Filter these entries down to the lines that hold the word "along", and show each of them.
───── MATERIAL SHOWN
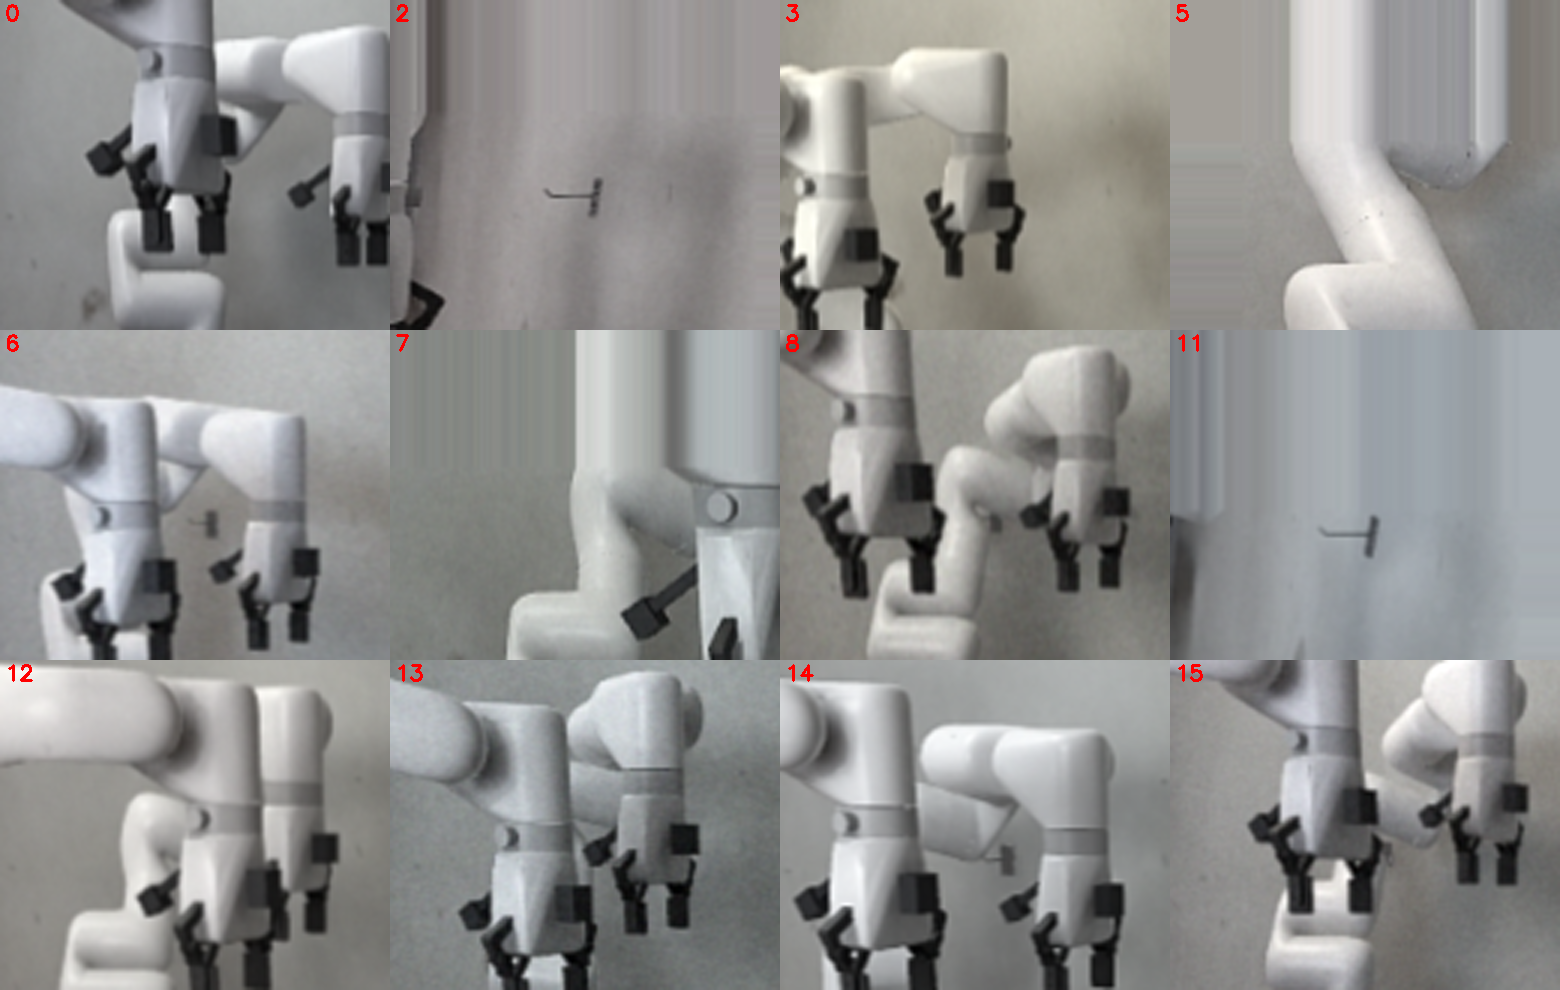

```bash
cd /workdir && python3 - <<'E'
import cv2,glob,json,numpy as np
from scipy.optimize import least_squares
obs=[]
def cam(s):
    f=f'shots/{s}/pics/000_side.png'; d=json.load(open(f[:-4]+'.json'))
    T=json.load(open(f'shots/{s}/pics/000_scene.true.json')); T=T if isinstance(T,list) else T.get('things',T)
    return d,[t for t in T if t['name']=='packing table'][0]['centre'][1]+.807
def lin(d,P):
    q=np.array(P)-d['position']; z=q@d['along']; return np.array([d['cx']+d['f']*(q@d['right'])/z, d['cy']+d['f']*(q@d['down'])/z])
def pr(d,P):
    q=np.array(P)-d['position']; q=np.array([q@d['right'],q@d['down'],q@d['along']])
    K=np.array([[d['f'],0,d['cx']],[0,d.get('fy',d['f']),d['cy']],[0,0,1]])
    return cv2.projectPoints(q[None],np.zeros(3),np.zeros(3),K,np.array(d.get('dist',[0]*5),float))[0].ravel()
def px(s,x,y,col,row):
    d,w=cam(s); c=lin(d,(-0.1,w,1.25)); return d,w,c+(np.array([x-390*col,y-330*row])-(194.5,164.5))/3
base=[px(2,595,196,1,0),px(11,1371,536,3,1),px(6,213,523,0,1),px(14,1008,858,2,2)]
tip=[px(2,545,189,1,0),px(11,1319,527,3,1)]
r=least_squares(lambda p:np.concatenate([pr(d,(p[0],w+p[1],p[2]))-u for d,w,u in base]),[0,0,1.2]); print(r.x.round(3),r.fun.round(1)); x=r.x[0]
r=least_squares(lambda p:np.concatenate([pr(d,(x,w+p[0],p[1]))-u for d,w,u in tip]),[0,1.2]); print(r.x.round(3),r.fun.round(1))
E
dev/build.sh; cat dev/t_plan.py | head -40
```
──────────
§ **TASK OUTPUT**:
    q=np.array(P)-d['position']; z=q@d['along']; return np.array([d['cx']+d['f']*(q@d['right'])/z, d['cy']+d['f']*(q@d['down'])/z])
    q=np.array(P)-d['position']; q=np.array([q@d['right'],q@d['down'],q@d['along']])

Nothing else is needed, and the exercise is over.